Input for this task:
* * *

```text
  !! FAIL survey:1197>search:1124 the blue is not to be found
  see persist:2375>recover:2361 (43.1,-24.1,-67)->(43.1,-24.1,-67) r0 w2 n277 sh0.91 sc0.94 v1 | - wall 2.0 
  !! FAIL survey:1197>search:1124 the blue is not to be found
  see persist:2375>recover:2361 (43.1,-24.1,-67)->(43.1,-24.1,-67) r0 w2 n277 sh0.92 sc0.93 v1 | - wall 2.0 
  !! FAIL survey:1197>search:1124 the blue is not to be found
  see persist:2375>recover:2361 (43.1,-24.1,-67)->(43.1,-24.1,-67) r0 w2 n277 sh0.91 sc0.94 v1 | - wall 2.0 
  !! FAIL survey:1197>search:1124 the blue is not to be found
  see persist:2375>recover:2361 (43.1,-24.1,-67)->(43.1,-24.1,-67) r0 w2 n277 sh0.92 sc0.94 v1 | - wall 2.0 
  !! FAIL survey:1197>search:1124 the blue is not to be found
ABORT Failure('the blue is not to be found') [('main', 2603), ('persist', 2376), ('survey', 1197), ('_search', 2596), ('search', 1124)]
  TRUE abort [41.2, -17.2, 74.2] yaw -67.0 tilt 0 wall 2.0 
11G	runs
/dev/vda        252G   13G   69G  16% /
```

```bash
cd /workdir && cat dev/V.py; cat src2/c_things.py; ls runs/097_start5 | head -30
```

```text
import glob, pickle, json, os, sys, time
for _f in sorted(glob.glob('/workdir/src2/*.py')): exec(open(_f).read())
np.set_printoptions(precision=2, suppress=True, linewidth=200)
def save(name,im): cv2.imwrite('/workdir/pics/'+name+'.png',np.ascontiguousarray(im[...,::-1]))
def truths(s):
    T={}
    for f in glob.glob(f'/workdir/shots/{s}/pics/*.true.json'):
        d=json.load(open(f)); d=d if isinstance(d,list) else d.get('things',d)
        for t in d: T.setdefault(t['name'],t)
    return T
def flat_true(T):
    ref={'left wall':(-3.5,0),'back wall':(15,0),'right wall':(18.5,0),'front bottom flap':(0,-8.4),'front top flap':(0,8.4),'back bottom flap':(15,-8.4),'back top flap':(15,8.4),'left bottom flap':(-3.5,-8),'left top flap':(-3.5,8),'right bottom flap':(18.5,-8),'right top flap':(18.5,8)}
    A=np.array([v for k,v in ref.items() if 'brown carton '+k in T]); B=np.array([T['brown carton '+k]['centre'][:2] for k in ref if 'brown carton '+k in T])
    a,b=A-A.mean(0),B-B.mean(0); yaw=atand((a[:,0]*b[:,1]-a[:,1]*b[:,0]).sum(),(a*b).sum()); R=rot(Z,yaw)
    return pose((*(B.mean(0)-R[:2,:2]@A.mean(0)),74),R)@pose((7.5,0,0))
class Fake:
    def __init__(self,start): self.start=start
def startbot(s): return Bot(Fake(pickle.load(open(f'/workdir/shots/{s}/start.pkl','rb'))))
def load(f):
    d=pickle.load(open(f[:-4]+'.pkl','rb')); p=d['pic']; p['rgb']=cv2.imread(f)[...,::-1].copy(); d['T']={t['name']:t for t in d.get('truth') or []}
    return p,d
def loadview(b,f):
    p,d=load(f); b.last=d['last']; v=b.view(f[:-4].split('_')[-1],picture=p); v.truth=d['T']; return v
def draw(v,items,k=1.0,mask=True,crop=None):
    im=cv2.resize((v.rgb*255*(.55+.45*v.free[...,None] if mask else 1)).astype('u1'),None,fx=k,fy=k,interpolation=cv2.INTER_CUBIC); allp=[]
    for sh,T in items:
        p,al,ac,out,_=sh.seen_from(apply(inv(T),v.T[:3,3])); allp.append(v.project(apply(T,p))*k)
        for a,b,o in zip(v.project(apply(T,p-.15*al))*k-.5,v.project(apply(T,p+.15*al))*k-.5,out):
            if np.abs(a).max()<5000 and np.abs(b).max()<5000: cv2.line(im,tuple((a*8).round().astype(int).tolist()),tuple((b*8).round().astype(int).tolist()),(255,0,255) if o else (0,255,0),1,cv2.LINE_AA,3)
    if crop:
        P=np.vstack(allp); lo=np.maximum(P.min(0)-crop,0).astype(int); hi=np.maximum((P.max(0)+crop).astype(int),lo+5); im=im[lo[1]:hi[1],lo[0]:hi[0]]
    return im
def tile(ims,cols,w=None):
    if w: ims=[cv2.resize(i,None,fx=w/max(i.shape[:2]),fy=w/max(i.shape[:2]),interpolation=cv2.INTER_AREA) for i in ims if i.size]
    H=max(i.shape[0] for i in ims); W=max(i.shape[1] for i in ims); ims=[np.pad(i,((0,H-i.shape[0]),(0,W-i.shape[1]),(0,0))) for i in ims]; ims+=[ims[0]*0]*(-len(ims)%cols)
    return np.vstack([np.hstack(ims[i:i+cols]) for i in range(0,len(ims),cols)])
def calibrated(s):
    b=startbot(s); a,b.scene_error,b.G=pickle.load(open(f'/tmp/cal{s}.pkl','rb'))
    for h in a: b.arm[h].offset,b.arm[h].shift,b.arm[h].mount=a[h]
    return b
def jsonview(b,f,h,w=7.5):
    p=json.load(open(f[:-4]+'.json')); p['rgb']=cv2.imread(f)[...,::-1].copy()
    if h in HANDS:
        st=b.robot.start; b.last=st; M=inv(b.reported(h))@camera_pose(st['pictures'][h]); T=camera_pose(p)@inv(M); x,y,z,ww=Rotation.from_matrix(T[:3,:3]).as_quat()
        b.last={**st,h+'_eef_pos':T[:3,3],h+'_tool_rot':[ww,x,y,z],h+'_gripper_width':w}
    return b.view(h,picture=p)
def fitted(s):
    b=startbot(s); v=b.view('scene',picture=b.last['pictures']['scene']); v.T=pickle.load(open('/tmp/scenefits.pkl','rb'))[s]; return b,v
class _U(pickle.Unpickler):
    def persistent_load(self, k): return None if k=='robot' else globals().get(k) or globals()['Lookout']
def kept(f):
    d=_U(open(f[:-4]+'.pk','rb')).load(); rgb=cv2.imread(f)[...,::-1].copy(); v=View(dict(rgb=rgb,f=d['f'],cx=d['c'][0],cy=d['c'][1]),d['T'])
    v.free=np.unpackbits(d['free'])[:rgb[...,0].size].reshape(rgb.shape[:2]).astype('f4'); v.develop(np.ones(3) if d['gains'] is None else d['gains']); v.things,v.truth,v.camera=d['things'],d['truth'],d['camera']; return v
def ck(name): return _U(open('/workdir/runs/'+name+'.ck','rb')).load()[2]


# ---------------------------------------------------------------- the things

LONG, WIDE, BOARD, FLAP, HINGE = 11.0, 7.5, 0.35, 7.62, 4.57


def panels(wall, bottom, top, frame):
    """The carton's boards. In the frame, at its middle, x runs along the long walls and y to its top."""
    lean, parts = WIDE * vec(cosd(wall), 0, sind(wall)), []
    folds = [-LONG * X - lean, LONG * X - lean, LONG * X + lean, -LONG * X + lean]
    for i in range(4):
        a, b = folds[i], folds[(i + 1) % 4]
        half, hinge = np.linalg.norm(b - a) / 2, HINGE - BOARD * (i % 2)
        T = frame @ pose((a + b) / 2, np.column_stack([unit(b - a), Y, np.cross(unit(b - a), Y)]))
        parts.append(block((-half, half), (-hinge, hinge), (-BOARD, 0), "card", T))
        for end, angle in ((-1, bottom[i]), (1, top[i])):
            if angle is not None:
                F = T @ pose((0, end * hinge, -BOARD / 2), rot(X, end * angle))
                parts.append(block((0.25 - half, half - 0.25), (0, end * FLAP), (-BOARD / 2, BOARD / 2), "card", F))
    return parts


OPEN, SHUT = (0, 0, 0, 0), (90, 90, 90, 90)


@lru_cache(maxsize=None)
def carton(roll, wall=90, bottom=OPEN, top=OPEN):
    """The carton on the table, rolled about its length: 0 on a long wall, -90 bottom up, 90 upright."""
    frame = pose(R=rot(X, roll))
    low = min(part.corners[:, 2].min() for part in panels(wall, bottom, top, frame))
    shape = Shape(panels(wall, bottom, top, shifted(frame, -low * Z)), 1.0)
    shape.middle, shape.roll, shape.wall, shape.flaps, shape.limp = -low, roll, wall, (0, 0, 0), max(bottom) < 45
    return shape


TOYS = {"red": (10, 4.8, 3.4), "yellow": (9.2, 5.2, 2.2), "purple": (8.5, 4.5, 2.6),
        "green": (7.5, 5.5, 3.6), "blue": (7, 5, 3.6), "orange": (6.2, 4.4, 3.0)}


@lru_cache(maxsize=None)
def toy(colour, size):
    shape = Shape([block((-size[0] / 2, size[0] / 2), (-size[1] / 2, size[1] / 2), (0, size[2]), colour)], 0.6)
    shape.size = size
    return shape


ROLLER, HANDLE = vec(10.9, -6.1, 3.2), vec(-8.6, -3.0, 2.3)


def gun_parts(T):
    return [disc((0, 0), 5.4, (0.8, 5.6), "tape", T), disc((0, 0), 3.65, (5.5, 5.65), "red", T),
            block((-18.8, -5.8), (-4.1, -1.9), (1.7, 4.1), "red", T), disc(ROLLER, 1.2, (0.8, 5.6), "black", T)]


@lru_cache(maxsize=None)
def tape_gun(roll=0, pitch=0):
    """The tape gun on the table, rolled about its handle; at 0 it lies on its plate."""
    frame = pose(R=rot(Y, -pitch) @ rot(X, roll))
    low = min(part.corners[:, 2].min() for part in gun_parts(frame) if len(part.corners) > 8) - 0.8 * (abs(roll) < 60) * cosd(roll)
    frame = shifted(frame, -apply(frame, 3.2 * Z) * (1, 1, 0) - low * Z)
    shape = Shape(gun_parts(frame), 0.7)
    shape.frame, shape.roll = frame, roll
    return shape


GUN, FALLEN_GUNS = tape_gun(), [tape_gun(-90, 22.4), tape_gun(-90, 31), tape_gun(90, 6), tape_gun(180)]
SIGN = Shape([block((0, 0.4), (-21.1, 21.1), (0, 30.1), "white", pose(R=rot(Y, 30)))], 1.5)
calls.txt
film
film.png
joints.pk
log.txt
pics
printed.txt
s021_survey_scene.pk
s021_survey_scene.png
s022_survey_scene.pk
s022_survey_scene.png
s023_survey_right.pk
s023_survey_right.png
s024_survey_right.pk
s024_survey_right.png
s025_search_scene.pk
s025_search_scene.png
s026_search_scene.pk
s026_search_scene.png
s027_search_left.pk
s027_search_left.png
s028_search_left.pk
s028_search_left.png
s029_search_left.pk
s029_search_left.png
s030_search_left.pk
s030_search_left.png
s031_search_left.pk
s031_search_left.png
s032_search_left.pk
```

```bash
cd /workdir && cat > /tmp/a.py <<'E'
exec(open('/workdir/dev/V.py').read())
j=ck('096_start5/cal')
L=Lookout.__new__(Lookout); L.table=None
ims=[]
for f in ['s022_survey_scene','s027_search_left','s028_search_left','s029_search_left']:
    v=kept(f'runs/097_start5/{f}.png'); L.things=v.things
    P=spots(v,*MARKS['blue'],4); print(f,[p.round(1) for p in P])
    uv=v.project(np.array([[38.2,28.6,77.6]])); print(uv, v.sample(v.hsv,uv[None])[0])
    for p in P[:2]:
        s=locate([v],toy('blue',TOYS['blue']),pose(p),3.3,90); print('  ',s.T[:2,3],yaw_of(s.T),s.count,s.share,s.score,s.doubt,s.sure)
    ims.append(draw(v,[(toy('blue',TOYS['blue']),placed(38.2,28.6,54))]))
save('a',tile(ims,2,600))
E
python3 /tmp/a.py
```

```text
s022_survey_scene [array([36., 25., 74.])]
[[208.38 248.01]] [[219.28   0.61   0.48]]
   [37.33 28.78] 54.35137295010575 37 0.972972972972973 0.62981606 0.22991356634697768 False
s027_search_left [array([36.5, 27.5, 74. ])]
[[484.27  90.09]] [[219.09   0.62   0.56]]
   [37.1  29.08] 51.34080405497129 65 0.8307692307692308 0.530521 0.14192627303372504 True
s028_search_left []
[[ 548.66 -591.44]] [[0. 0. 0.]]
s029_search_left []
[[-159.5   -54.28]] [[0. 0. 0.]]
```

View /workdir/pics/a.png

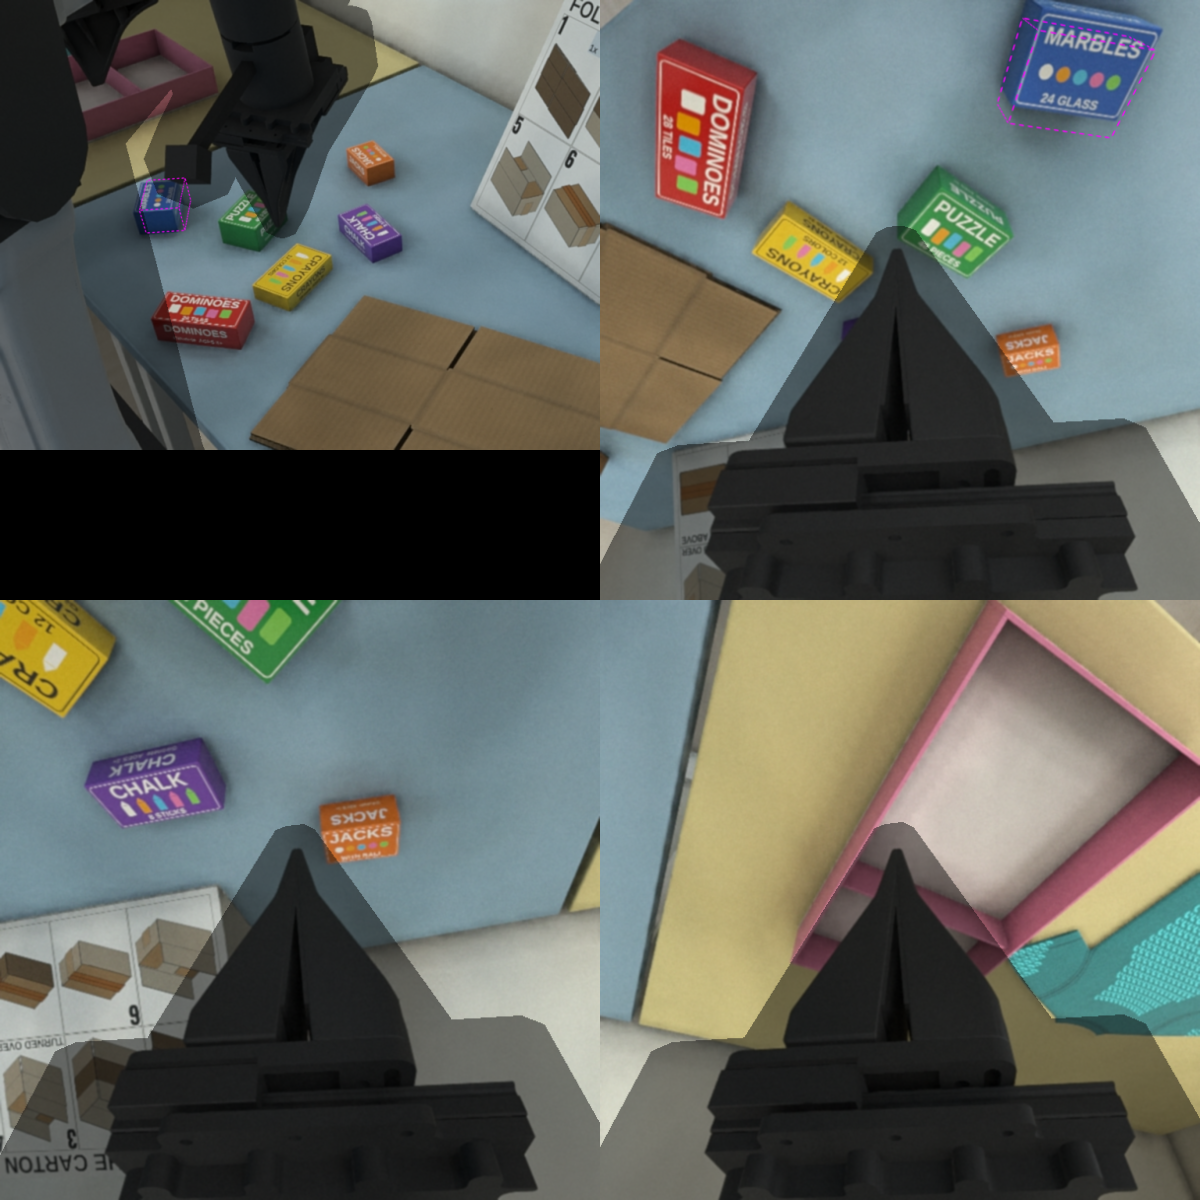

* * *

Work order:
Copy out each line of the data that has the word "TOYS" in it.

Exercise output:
TOYS = {"red": (10, 4.8, 3.4), "yellow": (9.2, 5.2, 2.2), "purple": (8.5, 4.5, 2.6),
        s=locate([v],toy('blue',TOYS['blue']),pose(p),3.3,90); print('  ',s.T[:2,3],yaw_of(s.T),s.count,s.share,s.score,s.doubt,s.sure)
    ims.append(draw(v,[(toy('blue',TOYS['blue']),placed(38.2,28.6,54))]))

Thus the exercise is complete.